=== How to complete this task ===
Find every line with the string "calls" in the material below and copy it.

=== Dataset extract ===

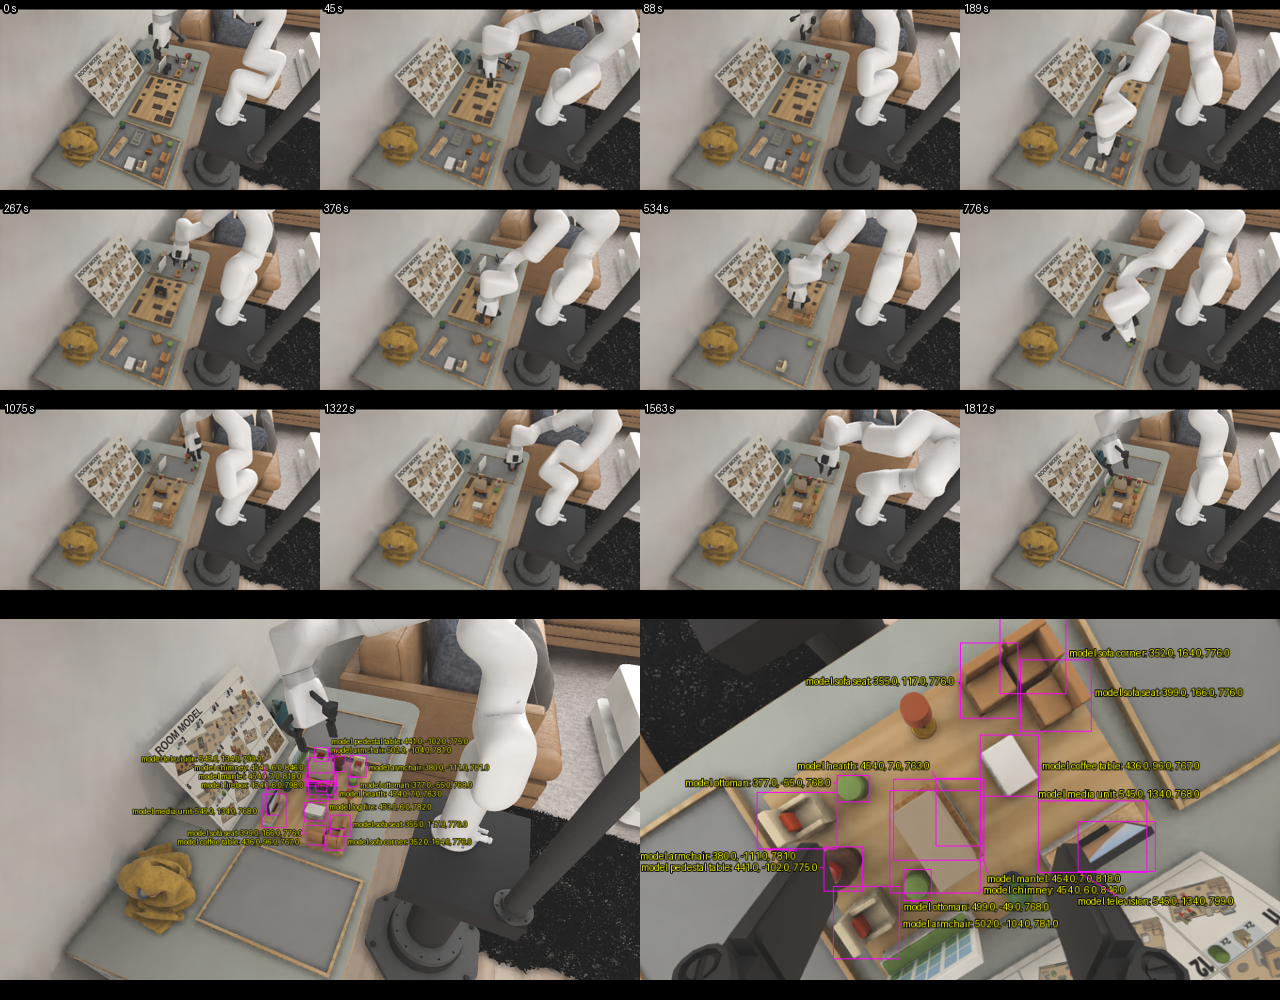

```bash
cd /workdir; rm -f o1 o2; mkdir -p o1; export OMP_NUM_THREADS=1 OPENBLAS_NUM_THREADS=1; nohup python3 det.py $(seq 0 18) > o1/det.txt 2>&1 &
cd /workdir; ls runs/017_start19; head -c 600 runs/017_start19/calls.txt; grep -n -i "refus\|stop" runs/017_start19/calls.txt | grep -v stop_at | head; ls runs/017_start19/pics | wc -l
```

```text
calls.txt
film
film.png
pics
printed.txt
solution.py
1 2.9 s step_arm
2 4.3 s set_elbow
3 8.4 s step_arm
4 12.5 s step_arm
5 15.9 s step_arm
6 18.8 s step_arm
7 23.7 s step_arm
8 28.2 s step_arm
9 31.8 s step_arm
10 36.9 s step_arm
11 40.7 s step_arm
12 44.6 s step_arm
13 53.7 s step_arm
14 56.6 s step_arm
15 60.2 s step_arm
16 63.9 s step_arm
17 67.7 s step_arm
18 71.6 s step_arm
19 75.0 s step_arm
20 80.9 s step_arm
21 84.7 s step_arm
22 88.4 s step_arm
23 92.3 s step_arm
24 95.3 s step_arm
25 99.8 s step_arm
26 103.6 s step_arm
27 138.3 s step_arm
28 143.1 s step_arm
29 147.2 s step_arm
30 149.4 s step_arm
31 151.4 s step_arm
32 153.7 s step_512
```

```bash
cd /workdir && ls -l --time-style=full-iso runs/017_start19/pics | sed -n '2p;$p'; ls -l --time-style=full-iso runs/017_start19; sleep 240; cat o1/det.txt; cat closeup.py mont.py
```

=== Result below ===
cd /workdir; ls runs/017_start19; head -c 600 runs/017_start19/calls.txt; grep -n -i "refus\|stop" runs/017_start19/calls.txt | grep -v stop_at | head; ls runs/017_start19/pics | wc -l
calls.txt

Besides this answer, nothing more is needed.